On Wednesday night, the Trump administration was faced with another controversy when The Washington Post reported that Attorney General Jeff Sessions met with the Russian ambassador to the United States twice in 2016, according to Justice Department officials. Sessions, significantly, did not disclose his contact when he was under oath during his Senate confirmation hearing. Sessions denied the report in a statement, saying that he "never met with any Russian officials to discuss issues of the campaign." However, as The Washington Post noted, the report did not accuse Session of having discussed the campaign with the Russian ambassador, but rather, not disclosing the contact when he was sworn under oath.
This is the latest in a series of formal reports and leaks that allege that the Trump campaign and administration may have had contact with Russia. The CIA and FBI have confirmed, for example, that Russia used hacking in an attempt to bolster Trump's candidacy; recently, National Security Advisor Michael Flynn was forced to resign in the face of accusations that he spoke with Russia about President Obama's election-related sanctions before Trump even took office.
Wednesday's report about Sessions are all the more disturbing because he would theoretically lead any Department of Justice investigation into other alleged incidents of Russian interference with the election. Many Democrats and some Republicans, including House Oversight Committee Chairman Jason Chaffetz, have called for Sessions to recuse himself.
AG Sessions should clarify his testimony and recuse himself— Jason Chaffetz (@jasoninthehouse) March 2, 2017
We need a special prosecutor totally independent of the AG. We need a real, bipartisan, transparent Congressional investigation into Russia.— Elizabeth Warren (@SenWarren) March 2, 2017
However, other Republicans are unmoved. According to The Washington Post's Chris Cillizza, most congressional Republicans "were resistant to the idea of appointing a special prosecutor to investigate the contacts between Russia and Trump campaign officials and surrogates." And while House Majority Leader Kevin McCarthy initially said of Sessions Thursday morning on MSNBC's Morning Joe, "You recuse yourself in these situations," not long after hetold Fox & Friends that "I'm not calling on him to recuse himself ... it's amazing how people spin things so quickly."
This indifference on the part of some top GOP leaders to the harrowing implications of allegations of Russian ties must end immediately. I very much believe that it is not an exaggeration to say that the American people's faith in their government is at stake.
There's plenty of evidence that Trump's victory was seen by the Kremlin as a "geopolitical win" as The Washington Post's Adam Entous and Greg Miller described it. The Daily Beast even reported that Russian officials toasted with champagne to celebrate the win. We also know that top U.S. intelligence agencies have analyzed and confirmed Russia attempted to interfere with the election, partially motivated by the goal to help Trump win.
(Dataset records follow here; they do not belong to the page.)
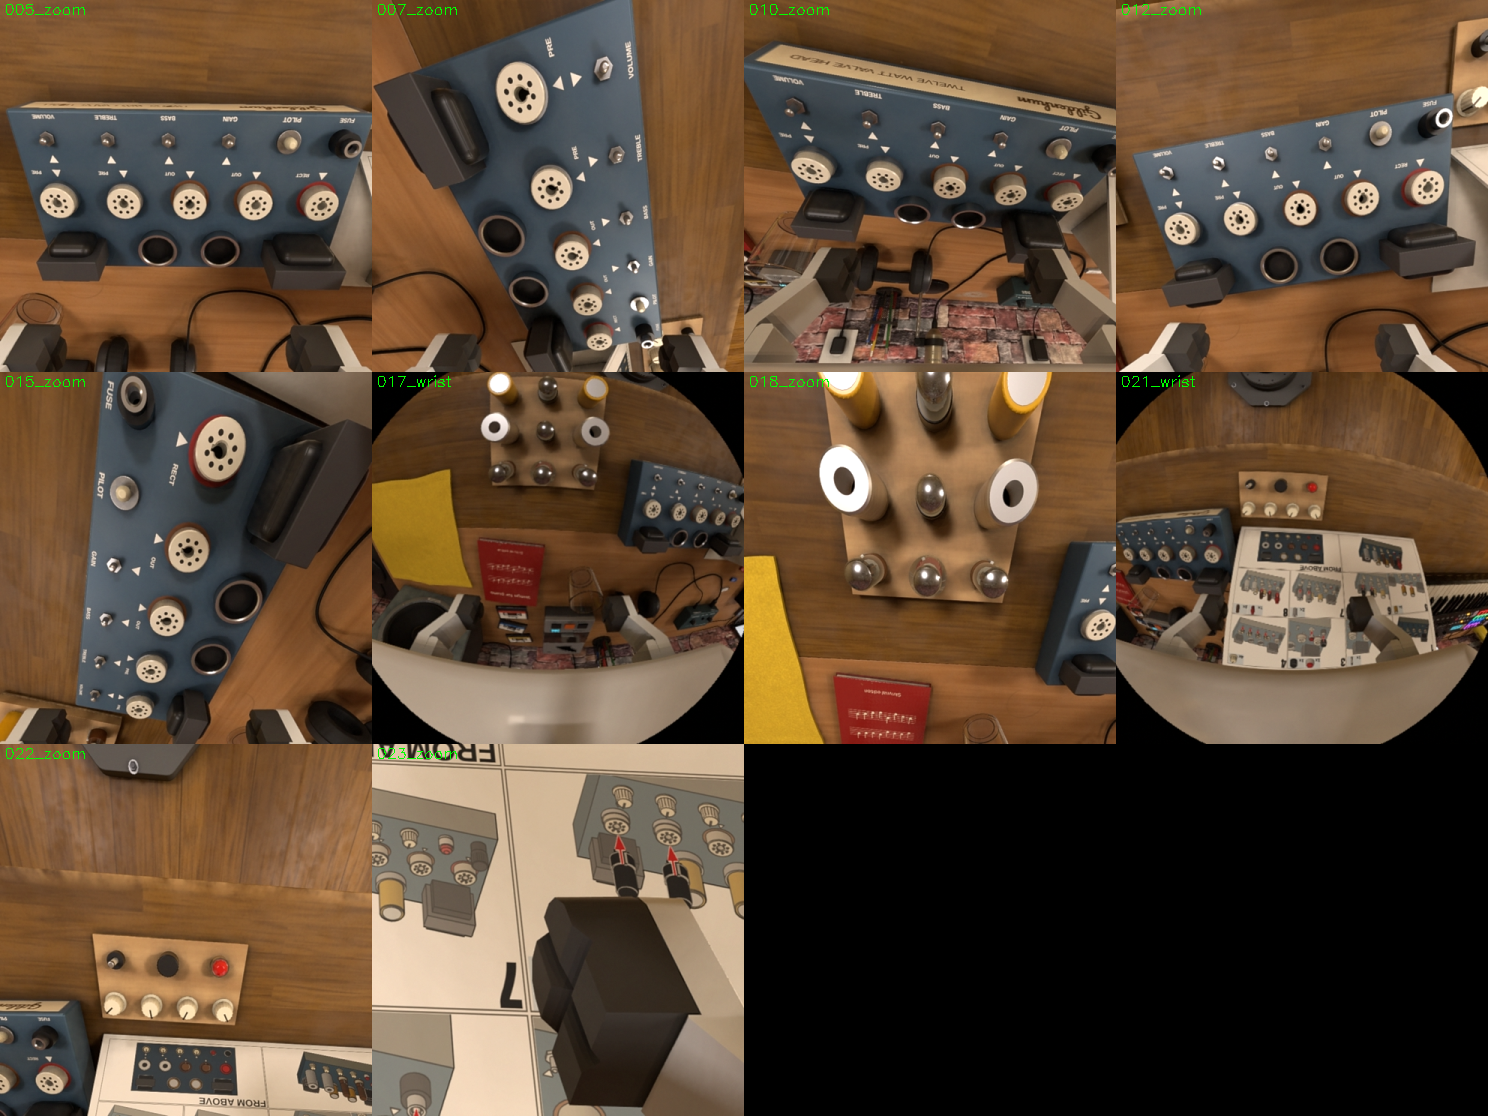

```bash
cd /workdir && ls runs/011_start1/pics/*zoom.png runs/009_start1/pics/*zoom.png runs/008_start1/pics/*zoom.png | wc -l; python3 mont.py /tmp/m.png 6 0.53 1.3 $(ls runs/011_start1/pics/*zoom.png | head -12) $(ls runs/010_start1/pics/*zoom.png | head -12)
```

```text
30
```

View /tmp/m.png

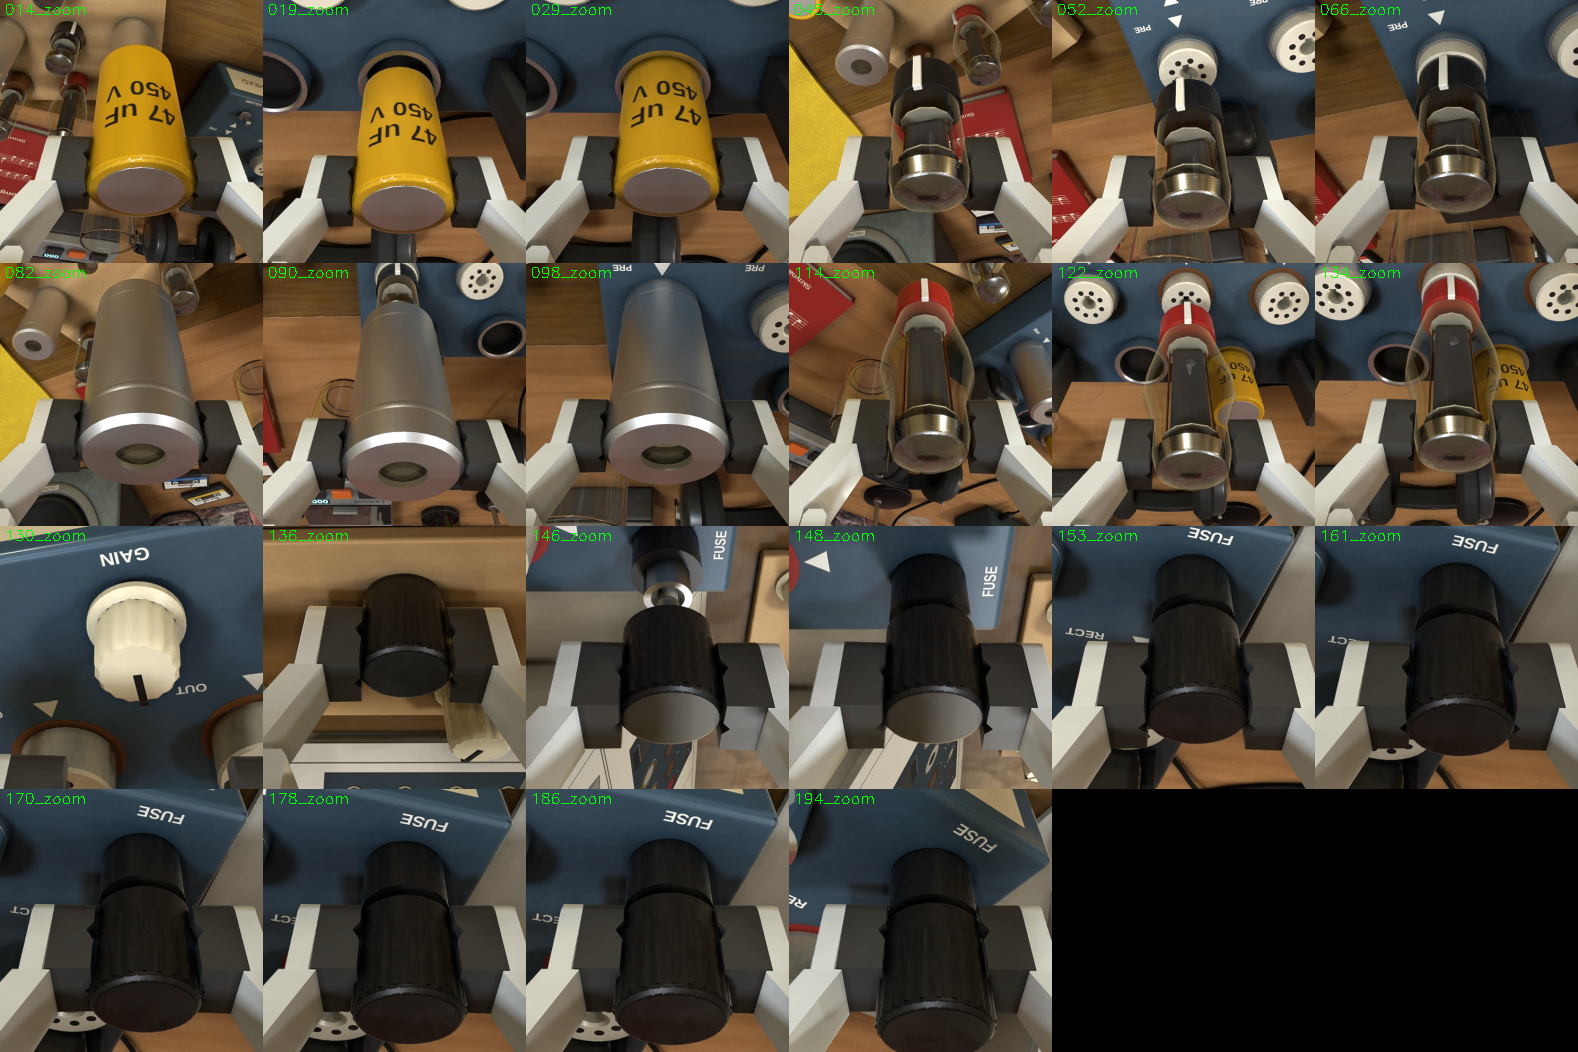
If there are accounts from our own intelligence agencies that another country is trying to interfere with our electoral system, the American people deserve a further investigation. I firmly this isn't a partisan issue — and yet, because Republicans have taken an insufficient stand on this issue, it is becoming one.
Ultimately, Republicans must join their Democratic colleagues in demanding a full, thorough, bipartisan investigation into all allegations of Trump campaign and administration contacts with Russia. Leaving this gravely serious matter un-investigated would be hugely detrimental to the integrity of American democracy.